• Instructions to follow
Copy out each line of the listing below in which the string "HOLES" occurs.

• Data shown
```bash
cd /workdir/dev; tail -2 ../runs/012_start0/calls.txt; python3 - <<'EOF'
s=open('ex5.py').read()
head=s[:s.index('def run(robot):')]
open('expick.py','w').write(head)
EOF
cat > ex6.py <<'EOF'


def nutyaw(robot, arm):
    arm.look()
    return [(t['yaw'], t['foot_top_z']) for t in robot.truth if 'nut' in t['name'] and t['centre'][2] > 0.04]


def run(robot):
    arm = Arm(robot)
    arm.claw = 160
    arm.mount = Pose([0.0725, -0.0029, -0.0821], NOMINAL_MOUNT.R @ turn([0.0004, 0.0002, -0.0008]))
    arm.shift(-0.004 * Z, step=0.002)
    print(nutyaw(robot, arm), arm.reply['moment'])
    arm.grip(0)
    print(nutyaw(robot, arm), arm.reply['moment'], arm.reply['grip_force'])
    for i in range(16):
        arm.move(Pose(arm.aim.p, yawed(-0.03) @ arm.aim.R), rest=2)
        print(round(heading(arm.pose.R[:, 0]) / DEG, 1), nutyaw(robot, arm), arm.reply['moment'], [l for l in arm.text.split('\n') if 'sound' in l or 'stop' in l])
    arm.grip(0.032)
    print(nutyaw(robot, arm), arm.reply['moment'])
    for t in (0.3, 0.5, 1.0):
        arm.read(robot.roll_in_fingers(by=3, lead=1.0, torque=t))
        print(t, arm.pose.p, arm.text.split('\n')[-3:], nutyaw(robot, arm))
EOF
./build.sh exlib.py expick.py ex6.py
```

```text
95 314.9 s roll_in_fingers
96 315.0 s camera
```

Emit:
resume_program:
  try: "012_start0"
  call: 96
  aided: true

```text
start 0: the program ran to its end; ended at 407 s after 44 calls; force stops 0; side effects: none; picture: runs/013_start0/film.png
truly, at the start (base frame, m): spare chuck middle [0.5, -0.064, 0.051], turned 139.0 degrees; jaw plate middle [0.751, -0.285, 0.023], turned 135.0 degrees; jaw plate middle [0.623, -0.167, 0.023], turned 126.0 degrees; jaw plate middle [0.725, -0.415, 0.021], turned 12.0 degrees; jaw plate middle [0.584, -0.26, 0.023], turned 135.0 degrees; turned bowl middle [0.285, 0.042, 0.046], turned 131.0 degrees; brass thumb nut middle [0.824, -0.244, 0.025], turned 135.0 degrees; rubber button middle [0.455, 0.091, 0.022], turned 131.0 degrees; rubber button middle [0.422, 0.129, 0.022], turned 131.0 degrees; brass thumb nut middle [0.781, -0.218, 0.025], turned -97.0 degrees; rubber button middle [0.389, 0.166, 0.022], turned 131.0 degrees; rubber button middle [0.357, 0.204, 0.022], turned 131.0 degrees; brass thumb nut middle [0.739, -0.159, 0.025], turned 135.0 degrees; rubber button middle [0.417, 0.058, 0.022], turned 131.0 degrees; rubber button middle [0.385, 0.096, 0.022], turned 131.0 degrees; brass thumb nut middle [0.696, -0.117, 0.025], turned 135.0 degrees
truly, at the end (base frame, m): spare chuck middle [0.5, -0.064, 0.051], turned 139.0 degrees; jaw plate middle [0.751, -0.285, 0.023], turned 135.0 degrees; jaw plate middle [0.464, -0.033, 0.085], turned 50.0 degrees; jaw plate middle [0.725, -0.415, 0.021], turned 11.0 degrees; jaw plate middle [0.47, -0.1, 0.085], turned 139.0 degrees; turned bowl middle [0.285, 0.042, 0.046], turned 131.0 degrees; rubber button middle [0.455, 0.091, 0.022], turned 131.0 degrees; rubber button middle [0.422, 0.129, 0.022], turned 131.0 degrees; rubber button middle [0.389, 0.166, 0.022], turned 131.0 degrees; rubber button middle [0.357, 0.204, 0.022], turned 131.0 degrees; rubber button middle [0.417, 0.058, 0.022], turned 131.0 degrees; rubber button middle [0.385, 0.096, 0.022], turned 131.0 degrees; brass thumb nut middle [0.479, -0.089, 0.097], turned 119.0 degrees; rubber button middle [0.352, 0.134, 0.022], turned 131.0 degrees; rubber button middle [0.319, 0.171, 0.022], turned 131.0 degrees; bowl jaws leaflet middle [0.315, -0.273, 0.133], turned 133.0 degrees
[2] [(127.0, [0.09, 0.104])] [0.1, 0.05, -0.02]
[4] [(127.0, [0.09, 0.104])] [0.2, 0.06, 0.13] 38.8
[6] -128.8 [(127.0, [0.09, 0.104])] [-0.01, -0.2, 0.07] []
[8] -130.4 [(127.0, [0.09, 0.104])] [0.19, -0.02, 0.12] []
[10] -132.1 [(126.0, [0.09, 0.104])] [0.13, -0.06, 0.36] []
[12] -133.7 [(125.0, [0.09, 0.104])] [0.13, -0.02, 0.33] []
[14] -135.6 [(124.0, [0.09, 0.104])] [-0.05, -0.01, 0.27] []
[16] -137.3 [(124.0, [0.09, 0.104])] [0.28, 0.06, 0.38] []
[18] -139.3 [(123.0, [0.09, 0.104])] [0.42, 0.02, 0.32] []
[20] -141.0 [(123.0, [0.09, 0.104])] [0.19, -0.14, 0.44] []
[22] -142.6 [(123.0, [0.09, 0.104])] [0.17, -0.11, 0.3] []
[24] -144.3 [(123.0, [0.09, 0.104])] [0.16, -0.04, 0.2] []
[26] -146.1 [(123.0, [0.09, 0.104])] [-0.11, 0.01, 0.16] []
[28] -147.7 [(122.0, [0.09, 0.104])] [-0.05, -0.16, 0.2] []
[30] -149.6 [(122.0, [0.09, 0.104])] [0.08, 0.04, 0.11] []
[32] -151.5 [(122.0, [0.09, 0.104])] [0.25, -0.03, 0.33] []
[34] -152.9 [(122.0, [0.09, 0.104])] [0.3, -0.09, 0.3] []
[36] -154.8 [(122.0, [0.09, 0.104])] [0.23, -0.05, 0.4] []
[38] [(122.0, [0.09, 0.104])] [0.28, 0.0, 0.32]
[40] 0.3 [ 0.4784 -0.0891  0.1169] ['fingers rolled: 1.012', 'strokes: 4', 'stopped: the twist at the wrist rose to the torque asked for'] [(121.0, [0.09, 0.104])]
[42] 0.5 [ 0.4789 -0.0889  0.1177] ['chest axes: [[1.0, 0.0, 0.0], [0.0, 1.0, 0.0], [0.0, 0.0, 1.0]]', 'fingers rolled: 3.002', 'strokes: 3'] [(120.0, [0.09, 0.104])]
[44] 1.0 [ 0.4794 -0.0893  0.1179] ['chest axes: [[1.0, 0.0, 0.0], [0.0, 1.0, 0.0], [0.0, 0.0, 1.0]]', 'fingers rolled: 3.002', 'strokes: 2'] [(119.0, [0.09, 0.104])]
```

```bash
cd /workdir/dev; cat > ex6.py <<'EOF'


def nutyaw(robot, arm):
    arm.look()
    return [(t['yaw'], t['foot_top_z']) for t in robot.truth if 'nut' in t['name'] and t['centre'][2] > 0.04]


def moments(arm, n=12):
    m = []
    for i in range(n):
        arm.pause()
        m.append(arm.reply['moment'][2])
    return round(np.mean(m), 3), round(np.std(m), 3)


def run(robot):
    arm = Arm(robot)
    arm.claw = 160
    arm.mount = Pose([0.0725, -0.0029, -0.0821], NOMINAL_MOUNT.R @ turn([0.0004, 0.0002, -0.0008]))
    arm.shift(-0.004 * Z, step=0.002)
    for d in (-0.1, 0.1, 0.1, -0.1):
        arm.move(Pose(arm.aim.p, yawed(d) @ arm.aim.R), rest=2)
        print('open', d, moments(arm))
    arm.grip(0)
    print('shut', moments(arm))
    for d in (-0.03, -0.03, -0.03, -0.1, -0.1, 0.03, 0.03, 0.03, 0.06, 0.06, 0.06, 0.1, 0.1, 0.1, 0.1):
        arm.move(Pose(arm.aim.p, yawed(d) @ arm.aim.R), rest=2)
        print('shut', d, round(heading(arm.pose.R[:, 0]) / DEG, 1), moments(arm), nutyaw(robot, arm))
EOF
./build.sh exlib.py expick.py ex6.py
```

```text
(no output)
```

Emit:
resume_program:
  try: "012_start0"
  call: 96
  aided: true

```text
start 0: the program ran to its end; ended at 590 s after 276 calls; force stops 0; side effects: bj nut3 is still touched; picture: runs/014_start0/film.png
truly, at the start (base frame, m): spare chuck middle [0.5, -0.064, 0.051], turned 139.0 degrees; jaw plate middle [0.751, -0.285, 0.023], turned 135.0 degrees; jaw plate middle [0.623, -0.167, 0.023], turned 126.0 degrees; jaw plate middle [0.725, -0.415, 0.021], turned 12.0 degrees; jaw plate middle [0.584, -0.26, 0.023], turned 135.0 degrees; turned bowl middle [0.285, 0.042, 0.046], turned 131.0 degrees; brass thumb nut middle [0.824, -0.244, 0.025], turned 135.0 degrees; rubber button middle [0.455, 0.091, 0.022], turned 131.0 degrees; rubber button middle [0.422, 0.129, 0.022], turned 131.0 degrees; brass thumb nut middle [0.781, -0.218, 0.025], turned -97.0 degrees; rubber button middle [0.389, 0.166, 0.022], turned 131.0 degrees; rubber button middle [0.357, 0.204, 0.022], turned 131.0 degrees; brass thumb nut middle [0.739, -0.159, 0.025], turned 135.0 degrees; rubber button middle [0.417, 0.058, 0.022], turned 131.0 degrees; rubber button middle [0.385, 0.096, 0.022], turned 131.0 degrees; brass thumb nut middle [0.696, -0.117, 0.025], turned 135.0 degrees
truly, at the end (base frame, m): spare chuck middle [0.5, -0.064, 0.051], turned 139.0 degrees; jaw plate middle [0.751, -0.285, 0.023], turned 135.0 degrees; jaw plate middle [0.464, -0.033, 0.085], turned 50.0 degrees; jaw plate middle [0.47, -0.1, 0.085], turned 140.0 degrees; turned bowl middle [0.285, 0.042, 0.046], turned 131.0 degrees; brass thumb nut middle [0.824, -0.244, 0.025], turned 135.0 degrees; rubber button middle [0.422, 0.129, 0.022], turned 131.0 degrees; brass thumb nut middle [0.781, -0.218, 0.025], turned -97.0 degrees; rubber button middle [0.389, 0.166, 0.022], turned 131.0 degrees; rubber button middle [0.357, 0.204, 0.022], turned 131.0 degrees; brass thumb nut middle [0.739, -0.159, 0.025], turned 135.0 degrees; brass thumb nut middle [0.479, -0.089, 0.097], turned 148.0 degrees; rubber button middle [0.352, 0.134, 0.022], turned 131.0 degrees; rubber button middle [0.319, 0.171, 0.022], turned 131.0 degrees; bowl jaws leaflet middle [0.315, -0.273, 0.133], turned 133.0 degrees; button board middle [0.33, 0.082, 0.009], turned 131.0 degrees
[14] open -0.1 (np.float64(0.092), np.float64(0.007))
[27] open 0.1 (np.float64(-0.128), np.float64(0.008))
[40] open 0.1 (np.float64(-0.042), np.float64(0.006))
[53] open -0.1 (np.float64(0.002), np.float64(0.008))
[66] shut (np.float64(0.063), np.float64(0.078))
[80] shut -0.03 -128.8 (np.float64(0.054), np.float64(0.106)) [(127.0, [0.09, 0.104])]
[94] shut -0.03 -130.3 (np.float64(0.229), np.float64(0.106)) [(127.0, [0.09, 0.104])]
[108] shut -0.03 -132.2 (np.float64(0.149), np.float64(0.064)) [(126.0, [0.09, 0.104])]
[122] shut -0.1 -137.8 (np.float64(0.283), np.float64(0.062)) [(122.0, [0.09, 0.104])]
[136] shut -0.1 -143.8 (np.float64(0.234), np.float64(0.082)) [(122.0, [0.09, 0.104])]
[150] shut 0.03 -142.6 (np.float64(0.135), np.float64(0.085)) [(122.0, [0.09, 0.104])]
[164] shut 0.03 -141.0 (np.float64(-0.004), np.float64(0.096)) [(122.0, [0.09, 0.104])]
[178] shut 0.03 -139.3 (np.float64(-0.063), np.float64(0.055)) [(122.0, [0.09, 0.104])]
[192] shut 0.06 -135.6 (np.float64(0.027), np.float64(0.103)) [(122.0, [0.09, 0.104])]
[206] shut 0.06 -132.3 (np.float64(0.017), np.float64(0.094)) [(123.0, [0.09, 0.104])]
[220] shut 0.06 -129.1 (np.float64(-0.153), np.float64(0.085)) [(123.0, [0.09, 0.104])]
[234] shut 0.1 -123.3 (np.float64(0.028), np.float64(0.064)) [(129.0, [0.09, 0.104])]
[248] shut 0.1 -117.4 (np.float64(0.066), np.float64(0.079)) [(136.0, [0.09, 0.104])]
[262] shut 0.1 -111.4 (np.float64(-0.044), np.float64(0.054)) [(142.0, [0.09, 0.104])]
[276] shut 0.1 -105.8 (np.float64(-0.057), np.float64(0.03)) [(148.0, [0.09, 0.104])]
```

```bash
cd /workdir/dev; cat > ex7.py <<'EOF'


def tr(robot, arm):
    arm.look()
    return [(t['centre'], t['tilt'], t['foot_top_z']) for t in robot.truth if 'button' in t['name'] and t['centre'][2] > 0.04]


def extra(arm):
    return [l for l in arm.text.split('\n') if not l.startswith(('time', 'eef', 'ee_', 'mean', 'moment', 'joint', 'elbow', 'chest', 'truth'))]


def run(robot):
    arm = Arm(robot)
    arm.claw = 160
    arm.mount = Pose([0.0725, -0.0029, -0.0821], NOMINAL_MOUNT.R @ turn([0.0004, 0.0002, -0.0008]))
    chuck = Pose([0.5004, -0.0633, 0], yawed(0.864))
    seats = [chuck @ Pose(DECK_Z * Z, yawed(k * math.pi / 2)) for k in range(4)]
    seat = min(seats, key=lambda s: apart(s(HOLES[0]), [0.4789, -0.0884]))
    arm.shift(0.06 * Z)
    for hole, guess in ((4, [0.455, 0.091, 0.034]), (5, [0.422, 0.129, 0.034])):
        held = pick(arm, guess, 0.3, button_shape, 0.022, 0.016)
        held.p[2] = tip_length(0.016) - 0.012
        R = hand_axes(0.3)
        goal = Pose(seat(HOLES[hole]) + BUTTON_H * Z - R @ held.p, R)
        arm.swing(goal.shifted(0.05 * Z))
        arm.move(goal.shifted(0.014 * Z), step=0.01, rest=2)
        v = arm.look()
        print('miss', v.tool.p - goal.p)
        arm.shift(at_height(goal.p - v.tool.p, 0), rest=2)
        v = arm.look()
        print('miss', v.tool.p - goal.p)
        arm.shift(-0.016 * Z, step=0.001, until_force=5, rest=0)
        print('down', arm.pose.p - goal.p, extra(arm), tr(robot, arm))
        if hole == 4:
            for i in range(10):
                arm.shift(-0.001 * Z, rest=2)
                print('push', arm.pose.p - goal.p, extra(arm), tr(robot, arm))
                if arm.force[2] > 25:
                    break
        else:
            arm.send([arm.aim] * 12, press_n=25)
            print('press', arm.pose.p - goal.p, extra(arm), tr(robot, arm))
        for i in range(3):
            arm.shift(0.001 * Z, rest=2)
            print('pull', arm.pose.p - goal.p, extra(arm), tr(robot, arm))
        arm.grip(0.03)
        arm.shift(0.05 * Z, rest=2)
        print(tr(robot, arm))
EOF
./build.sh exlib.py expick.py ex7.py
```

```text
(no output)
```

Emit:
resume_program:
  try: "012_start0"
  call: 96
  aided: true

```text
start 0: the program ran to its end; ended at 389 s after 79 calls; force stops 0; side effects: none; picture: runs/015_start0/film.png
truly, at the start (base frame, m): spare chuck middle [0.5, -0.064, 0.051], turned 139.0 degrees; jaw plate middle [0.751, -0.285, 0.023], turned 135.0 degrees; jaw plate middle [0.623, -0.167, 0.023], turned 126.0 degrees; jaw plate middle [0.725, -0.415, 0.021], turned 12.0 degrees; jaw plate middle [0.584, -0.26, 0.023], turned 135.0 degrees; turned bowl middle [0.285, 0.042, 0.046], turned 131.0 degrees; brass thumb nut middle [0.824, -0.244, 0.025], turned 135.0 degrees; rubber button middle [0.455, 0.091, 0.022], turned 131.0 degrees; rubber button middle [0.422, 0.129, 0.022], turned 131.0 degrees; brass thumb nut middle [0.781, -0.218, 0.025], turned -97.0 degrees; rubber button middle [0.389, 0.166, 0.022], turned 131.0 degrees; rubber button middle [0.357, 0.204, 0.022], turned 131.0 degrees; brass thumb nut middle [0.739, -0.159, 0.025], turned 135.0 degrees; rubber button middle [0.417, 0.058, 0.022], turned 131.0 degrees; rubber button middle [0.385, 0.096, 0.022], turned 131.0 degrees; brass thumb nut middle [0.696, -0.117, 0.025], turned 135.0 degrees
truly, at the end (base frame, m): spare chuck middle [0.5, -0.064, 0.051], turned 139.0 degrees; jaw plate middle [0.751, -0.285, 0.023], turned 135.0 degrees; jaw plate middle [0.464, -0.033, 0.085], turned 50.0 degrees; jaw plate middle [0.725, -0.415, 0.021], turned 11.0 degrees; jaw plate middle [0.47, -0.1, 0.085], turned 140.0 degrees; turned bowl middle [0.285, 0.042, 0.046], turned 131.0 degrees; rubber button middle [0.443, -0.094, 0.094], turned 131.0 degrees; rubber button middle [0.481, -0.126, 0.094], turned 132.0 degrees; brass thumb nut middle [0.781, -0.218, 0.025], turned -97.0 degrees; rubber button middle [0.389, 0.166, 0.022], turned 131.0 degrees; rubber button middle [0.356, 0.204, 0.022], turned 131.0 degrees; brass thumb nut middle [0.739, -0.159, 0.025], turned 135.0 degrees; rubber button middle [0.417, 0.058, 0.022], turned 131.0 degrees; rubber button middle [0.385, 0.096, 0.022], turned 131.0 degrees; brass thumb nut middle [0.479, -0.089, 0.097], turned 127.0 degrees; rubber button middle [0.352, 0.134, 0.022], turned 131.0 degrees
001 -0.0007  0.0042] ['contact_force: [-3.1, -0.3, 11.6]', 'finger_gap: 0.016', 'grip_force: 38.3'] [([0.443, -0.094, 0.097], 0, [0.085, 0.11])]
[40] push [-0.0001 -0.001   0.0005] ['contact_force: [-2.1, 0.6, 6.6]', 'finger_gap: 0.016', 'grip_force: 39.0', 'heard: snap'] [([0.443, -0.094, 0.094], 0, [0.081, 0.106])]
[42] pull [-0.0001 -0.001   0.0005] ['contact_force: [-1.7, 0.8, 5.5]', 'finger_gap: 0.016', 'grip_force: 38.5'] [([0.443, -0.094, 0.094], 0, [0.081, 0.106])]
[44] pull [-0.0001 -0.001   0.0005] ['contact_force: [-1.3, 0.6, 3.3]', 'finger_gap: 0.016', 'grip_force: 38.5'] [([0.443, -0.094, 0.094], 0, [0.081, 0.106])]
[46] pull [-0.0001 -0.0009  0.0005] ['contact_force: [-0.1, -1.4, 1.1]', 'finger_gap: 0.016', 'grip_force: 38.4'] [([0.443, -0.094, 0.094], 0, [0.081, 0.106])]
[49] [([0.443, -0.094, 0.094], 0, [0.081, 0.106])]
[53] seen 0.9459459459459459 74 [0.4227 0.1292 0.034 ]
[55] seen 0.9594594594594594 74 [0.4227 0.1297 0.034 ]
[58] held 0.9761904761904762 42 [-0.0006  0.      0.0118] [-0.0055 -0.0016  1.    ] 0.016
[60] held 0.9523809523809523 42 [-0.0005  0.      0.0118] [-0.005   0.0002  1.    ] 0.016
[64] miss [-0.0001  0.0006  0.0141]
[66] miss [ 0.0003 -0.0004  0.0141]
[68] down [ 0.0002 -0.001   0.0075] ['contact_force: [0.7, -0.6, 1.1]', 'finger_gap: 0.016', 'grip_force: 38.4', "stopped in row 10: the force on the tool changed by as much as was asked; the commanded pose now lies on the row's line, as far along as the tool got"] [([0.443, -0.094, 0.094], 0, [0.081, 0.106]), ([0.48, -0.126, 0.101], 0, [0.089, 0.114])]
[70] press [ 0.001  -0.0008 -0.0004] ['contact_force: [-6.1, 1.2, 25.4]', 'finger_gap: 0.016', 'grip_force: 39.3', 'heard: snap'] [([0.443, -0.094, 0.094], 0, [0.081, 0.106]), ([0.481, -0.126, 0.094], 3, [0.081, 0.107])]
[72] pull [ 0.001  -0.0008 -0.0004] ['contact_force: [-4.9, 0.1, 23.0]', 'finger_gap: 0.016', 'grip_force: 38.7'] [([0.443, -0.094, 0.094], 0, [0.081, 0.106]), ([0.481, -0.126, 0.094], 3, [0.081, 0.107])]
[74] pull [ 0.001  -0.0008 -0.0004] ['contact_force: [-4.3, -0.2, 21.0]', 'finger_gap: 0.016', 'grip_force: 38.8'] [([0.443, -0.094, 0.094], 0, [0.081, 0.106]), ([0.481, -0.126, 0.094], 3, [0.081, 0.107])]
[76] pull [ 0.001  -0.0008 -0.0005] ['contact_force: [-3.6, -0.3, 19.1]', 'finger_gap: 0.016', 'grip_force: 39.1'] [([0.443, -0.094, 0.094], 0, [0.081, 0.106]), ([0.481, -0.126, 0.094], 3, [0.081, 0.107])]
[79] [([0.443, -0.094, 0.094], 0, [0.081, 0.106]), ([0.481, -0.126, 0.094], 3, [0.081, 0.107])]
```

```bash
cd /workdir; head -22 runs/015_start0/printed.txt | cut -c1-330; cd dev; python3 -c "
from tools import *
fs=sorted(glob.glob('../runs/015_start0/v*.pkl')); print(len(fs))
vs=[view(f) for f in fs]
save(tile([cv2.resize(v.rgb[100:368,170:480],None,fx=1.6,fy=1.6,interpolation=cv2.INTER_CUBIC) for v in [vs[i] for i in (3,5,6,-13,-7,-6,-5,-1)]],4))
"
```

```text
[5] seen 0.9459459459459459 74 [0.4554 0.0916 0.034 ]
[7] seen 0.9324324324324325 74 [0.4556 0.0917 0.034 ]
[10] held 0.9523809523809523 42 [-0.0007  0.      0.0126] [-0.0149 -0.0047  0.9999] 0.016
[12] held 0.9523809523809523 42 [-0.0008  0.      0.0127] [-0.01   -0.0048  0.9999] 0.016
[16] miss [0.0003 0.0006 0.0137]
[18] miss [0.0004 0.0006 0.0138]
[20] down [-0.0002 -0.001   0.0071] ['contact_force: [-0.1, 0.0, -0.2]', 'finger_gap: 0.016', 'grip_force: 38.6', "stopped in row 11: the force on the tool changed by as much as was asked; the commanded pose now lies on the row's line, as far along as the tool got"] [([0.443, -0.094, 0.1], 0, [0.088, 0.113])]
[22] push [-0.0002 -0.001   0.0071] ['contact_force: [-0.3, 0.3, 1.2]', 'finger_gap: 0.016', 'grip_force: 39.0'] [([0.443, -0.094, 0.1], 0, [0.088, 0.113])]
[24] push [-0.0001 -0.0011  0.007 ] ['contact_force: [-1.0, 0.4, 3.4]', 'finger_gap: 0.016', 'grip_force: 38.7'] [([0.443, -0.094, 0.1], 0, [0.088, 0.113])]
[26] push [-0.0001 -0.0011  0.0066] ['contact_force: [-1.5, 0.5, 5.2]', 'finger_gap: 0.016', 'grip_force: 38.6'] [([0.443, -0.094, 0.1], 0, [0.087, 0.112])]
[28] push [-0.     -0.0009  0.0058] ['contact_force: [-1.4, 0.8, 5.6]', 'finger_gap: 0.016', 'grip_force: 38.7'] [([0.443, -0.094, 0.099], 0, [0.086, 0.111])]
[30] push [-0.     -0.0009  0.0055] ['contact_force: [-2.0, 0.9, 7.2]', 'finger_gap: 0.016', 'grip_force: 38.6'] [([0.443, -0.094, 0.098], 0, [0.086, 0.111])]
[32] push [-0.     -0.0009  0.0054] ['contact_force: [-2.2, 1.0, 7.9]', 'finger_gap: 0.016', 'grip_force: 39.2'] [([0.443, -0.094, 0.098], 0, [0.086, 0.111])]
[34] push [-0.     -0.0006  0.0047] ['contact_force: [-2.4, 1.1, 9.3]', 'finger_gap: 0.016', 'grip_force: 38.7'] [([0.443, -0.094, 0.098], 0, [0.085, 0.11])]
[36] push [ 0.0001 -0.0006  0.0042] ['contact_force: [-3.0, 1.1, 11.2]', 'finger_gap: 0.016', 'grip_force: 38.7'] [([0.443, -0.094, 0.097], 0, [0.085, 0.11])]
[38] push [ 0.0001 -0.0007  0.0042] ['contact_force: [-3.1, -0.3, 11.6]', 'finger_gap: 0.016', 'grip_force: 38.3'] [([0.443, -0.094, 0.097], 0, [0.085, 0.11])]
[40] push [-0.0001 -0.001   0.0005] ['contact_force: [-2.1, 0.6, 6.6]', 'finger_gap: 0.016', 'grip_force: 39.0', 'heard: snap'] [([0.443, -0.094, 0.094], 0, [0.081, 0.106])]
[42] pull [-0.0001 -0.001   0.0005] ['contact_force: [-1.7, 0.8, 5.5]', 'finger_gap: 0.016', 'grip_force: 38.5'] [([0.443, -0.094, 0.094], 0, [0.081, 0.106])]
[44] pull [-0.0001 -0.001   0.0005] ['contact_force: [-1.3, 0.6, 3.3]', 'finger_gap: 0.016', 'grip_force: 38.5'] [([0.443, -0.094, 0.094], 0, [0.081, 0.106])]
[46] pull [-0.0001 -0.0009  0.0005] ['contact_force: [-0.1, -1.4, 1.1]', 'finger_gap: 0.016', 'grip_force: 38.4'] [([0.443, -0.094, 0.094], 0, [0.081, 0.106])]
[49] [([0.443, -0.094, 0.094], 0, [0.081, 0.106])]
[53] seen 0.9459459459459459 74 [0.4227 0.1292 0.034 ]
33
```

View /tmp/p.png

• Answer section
    seat = min(seats, key=lambda s: apart(s(HOLES[0]), [0.4789, -0.0884]))
        goal = Pose(seat(HOLES[hole]) + BUTTON_H * Z - R @ held.p, R)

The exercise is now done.